ECLI:NL:CBB:2014:389
College van Beroep voor het bedrijfsleven
- Proceskostenveroordeling
- Rechtspraak.nl
Last onder bestuursdwang opgelegd aan fokker van Amerikaanse bulldogs wegens overtredingen van de Gezondheids- en welzijnswet voor dieren
In deze zaak heeft het College van Beroep voor het bedrijfsleven op 17 september 2014 uitspraak gedaan in een geschil tussen een (hobby)fokker van Amerikaanse bulldogs en de staatssecretaris van Economische Zaken. De appellant, die honden fokt, kreeg op 21 maart 2013 een last onder bestuursdwang opgelegd vanwege vervuilde hondenhokken, na een controle door de Nederlandse Voedsel- en Warenautoriteit (NVWA) op 12 februari 2013. Tijdens deze controle werd vastgesteld dat de hokken van de honden niet schoon waren en dat de dieren niet over een schone en droge ligplek beschikten. Het bezwaar van de appellant tegen deze last werd door de staatssecretaris ongegrond verklaard, waarna de appellant beroep instelde.

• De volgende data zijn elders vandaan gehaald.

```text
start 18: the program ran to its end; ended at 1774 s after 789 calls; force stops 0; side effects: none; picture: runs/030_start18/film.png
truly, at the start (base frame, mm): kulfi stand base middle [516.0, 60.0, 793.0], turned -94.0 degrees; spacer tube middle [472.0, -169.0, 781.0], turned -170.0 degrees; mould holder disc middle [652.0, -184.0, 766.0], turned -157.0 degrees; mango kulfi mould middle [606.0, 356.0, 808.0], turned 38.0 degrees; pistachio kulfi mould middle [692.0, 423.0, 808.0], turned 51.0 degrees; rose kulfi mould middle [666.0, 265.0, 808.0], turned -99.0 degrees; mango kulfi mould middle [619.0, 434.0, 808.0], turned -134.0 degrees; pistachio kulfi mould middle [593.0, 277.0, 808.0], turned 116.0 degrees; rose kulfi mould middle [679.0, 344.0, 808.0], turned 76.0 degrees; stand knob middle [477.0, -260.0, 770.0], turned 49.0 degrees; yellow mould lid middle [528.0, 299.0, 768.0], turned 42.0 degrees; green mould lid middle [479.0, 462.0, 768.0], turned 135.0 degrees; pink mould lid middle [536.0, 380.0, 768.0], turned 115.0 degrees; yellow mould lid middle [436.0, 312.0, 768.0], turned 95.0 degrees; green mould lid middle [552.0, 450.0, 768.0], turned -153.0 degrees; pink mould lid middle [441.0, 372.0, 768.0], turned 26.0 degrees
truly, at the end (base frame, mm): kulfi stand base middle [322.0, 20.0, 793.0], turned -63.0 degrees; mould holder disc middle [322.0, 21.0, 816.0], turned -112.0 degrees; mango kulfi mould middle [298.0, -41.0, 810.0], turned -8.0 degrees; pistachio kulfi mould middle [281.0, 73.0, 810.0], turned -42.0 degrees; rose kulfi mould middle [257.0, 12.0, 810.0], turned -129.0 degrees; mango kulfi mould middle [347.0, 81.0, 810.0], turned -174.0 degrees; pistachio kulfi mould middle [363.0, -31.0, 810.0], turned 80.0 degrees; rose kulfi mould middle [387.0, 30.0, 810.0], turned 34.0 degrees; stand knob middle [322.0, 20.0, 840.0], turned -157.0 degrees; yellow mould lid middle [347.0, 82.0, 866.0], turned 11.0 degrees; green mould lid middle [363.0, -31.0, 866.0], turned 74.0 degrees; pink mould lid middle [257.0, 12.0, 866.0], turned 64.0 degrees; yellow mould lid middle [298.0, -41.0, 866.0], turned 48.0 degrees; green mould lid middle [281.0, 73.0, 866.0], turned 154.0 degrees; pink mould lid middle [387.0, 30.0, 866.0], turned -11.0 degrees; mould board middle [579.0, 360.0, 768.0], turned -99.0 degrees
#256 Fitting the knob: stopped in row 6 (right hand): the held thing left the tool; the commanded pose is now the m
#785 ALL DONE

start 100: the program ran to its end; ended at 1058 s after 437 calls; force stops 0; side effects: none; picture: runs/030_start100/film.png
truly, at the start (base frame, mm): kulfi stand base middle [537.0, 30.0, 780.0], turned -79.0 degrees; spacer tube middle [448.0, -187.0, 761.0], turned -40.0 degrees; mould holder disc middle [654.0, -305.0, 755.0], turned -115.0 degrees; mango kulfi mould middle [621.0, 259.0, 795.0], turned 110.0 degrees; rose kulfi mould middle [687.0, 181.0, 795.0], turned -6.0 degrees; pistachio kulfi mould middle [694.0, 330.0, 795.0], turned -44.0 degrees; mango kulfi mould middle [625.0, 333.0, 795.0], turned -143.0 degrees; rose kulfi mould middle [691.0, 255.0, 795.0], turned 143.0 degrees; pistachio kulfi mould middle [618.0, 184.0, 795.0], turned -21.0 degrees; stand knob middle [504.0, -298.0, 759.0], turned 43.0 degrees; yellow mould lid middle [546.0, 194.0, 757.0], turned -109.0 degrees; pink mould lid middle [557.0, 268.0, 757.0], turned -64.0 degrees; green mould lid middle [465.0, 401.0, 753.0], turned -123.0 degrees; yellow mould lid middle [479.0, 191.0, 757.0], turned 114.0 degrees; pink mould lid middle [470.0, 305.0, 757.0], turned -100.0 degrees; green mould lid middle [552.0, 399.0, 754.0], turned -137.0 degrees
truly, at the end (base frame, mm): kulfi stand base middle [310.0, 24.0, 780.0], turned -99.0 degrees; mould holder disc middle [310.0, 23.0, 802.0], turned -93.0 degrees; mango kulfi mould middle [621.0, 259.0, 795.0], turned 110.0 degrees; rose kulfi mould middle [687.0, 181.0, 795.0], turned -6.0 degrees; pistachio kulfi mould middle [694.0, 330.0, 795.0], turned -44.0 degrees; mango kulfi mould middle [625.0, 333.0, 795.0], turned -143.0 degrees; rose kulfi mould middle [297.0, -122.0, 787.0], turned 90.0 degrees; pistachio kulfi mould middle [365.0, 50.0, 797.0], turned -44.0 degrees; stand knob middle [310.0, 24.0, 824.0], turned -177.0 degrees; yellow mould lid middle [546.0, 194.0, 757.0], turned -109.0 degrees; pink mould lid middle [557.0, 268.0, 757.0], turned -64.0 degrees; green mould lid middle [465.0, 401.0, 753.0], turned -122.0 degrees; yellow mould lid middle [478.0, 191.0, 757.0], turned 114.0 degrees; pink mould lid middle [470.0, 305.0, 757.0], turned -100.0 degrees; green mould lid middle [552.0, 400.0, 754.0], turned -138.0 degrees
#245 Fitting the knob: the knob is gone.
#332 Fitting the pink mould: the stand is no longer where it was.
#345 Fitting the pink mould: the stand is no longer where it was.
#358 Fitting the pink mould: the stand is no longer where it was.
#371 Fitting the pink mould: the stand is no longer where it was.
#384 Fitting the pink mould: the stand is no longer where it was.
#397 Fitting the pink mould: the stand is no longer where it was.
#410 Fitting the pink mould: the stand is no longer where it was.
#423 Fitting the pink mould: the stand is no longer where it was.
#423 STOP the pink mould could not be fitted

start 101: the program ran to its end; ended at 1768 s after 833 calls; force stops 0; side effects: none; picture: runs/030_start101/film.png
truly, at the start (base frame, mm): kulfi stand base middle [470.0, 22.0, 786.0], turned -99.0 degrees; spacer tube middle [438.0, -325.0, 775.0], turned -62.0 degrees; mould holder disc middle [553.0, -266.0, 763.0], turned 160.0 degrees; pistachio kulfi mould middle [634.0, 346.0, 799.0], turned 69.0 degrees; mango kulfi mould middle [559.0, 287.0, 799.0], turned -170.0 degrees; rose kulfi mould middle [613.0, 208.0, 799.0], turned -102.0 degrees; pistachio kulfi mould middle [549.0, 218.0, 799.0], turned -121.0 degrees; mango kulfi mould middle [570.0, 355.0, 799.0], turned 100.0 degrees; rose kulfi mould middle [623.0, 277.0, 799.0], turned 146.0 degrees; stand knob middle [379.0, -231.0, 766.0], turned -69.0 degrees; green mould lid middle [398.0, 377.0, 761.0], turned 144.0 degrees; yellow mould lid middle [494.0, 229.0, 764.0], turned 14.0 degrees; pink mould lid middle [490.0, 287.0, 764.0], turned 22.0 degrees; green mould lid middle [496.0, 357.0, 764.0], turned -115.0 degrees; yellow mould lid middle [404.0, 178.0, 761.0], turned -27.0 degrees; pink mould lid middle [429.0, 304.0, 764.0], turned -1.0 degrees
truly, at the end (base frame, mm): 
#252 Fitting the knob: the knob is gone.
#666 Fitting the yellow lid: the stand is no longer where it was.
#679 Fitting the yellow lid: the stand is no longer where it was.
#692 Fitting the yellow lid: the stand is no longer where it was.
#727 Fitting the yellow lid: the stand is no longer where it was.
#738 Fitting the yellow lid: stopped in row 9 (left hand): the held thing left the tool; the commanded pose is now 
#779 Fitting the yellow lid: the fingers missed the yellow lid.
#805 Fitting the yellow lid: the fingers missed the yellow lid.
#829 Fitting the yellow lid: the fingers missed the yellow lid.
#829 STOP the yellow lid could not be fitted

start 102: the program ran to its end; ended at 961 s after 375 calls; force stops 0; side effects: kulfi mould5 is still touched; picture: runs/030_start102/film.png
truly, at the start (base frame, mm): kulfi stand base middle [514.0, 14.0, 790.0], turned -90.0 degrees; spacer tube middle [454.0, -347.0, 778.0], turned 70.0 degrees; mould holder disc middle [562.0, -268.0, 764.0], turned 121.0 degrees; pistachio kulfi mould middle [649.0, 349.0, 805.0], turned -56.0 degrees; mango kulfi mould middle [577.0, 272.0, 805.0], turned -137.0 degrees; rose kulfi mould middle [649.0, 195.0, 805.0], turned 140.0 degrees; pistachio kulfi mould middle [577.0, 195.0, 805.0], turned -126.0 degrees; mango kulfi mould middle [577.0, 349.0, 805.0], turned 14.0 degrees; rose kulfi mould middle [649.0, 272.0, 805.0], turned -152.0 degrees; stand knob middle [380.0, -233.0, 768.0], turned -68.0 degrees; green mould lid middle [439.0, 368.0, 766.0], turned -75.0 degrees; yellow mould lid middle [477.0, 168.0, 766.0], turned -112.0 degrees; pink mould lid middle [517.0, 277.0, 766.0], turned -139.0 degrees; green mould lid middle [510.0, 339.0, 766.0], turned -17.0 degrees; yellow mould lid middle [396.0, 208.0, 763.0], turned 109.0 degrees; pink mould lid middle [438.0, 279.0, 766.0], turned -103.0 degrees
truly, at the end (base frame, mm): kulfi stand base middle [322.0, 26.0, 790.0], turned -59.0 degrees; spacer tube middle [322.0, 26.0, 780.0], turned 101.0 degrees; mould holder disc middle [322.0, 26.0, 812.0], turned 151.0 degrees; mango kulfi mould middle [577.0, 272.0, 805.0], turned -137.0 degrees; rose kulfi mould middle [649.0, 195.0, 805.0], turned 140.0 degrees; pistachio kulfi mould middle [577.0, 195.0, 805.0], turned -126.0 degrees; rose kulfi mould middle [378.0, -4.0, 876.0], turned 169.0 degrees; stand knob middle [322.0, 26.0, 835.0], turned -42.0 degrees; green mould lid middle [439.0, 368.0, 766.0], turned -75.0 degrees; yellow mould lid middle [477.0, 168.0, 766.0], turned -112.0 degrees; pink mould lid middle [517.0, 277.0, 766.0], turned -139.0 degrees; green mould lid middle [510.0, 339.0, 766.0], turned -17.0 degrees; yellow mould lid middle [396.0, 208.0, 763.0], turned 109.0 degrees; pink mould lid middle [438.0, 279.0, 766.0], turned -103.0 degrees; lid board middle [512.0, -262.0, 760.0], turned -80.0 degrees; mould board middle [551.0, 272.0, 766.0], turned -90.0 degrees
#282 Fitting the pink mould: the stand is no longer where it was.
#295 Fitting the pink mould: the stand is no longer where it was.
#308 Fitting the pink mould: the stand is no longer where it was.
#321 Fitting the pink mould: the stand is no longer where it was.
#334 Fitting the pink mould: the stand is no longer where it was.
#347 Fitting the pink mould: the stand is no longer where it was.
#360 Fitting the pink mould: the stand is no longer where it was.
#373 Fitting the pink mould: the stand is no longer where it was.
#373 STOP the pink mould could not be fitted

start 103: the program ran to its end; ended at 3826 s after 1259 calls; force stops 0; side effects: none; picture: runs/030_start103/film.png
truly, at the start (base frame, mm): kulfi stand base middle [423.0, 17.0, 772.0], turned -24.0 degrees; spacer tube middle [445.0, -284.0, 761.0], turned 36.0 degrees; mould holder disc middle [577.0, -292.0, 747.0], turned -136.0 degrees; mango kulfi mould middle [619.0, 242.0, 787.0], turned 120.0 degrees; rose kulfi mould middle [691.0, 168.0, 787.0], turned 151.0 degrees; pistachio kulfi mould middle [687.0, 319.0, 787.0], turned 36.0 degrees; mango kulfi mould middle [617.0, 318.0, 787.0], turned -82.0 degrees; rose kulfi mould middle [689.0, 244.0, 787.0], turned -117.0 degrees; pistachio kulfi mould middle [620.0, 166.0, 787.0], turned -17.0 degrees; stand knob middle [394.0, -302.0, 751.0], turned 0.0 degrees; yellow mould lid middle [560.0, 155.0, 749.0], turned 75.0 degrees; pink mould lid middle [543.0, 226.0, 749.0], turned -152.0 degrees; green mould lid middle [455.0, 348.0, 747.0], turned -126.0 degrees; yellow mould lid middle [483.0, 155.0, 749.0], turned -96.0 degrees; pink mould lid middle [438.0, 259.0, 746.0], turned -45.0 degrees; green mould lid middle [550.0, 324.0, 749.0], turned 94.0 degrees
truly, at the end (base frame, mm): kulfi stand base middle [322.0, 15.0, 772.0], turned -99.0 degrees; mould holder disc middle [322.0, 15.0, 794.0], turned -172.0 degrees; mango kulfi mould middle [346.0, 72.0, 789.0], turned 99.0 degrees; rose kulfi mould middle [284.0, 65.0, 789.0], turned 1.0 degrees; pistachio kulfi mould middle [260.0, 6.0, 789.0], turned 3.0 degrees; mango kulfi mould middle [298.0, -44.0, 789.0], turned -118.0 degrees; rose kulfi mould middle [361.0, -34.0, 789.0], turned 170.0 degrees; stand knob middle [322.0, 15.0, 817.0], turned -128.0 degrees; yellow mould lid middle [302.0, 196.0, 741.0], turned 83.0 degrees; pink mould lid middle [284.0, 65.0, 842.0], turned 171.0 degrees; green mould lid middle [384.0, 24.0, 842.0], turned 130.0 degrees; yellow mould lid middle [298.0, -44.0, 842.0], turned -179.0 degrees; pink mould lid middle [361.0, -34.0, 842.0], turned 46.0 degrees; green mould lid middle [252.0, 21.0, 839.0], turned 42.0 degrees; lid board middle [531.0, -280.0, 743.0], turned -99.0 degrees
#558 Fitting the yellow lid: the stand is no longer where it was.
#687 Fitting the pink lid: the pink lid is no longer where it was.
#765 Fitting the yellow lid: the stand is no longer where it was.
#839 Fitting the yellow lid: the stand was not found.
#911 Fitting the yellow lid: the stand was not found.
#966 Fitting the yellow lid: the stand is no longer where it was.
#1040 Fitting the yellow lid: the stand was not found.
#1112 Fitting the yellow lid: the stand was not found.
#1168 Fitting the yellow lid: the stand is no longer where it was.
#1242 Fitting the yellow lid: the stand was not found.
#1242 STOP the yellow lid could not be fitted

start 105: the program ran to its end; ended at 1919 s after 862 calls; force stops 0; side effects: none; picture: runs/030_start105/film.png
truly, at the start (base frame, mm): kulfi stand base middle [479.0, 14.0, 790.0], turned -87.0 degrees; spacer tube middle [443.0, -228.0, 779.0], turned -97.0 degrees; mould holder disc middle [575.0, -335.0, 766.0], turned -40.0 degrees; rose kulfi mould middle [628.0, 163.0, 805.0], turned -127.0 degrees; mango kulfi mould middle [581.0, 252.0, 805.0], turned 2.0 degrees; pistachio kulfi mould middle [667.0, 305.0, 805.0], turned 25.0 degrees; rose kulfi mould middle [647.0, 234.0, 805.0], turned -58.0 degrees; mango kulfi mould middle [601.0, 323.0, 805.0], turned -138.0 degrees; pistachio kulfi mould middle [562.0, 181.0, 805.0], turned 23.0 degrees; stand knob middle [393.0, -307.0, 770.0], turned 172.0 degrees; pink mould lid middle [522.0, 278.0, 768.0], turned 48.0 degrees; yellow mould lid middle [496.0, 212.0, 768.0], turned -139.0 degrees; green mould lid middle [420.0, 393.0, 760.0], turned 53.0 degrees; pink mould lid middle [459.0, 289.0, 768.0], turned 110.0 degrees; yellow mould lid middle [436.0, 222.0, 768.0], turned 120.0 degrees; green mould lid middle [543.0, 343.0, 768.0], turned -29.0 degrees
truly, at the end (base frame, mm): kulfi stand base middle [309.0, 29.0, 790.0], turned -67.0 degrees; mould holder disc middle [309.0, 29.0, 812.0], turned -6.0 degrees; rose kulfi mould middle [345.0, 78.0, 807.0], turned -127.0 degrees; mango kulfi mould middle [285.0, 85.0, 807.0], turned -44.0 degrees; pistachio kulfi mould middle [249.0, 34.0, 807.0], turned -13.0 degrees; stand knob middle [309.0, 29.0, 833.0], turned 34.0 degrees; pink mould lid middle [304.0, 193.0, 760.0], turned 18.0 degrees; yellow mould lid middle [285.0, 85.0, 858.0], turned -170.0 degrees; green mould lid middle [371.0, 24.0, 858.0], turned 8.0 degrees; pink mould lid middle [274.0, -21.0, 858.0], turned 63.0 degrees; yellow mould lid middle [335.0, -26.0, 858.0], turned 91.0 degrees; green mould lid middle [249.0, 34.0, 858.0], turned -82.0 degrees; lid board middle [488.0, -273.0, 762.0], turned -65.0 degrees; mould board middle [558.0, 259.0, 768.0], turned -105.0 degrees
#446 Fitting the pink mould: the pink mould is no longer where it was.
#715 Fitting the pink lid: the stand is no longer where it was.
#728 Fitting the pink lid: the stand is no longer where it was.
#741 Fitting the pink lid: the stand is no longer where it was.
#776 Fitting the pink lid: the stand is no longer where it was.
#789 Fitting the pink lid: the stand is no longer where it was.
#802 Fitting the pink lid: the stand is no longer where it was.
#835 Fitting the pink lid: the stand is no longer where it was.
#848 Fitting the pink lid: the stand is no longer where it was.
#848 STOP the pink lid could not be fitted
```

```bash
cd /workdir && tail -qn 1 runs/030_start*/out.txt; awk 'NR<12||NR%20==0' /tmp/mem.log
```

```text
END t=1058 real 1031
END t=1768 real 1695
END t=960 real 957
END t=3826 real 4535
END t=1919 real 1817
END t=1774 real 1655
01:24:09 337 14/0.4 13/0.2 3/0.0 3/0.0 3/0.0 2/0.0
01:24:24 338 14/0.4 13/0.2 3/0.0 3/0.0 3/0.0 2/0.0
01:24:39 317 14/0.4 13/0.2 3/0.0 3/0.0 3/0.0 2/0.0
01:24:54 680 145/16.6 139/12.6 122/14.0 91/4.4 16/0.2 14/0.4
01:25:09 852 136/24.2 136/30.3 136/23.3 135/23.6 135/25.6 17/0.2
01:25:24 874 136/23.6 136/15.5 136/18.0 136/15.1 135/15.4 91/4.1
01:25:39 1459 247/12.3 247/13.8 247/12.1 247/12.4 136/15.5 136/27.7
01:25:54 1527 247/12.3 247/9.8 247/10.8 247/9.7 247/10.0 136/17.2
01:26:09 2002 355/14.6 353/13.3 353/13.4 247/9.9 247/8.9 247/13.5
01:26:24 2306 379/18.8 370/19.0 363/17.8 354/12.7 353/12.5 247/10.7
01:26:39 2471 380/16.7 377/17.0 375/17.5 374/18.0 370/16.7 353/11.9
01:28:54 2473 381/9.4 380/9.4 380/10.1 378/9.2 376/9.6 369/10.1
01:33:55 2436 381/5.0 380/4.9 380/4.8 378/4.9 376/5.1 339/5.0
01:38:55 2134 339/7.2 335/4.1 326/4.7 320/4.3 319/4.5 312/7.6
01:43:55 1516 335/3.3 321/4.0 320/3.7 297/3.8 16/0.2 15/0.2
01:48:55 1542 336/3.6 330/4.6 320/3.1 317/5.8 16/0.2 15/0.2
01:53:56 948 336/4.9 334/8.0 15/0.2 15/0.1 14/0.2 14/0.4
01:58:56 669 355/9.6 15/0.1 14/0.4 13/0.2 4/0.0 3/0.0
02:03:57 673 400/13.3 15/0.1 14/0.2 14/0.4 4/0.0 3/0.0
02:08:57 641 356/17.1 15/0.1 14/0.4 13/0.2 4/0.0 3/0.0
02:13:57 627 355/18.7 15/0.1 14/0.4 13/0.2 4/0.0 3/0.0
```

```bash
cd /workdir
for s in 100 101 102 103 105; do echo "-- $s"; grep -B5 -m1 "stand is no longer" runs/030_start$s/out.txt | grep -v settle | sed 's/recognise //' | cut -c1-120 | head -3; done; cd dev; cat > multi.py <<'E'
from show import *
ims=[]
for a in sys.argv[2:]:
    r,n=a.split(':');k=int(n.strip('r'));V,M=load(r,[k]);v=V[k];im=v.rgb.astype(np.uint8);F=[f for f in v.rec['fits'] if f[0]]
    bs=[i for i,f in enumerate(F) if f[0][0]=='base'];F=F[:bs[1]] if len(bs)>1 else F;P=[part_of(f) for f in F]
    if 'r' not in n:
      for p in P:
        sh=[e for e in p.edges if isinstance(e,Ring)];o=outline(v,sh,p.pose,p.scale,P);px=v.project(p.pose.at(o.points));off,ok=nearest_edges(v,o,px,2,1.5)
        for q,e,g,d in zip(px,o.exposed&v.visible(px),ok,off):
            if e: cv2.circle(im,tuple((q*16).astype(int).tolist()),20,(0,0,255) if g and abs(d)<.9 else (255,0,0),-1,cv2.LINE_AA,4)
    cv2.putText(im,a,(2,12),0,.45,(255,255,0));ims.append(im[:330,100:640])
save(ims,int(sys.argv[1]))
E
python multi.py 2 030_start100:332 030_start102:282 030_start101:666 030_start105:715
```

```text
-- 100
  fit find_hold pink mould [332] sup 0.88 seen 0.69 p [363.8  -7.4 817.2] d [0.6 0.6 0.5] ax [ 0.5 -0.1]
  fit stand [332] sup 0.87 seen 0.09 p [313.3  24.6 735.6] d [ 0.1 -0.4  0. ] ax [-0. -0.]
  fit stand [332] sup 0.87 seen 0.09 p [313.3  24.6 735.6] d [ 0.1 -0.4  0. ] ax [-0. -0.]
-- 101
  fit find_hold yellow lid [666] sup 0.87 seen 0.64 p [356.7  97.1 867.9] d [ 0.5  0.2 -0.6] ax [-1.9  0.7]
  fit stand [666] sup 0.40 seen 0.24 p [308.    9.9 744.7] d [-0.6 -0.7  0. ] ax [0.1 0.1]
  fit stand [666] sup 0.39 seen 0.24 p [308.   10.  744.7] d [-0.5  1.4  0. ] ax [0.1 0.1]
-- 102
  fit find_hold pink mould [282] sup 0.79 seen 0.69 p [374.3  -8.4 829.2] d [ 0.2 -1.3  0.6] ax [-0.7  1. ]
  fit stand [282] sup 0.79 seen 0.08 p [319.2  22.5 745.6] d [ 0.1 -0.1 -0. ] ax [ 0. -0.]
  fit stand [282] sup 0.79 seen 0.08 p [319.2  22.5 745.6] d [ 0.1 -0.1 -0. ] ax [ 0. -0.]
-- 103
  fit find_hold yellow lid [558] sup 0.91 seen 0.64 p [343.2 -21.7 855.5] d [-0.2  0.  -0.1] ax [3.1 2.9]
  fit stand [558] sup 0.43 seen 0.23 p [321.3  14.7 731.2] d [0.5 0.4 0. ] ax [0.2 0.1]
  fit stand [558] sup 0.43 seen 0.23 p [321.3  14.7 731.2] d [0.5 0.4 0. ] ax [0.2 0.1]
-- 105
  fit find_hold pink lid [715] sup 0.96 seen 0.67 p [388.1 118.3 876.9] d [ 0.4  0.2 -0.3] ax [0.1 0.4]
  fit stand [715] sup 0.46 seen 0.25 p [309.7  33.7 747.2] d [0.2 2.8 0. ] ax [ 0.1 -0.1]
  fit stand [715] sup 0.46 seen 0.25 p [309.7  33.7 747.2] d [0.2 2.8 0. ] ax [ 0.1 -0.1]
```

De appellant voerde aan dat de NVWA onrechtmatig zijn woning was binnengetreden en dat hij niet als verdachte kon worden aangemerkt. Hij betwistte de overtredingen van de artikelen 36 en 37 van de Gezondheids- en welzijnswet voor dieren en stelde dat de controle onterecht was uitgevoerd. De staatssecretaris verdedigde zijn besluit door te stellen dat de vervuiling al langere tijd bestond en dat de controle rechtmatig was uitgevoerd.
Het College oordeelde dat de controle op de hondenhokken in de schuur van de appellant rechtmatig was, maar dat er een motiveringsgebrek was in het bestreden besluit. Het College vernietigde het besluit van 19 juli 2013, maar bepaalde dat de rechtsgevolgen van het besluit in stand blijven, omdat de last onder bestuursdwang terecht was opgelegd op basis van de vervuiling van de hondenhokken. De appellant werd in het gelijk gesteld wat betreft de proceskosten, die op € 487,- werden vastgesteld. De uitspraak benadrukt de noodzaak van een goede motivering bij bestuursbesluiten en de rechten van dieren in de context van de wetgeving.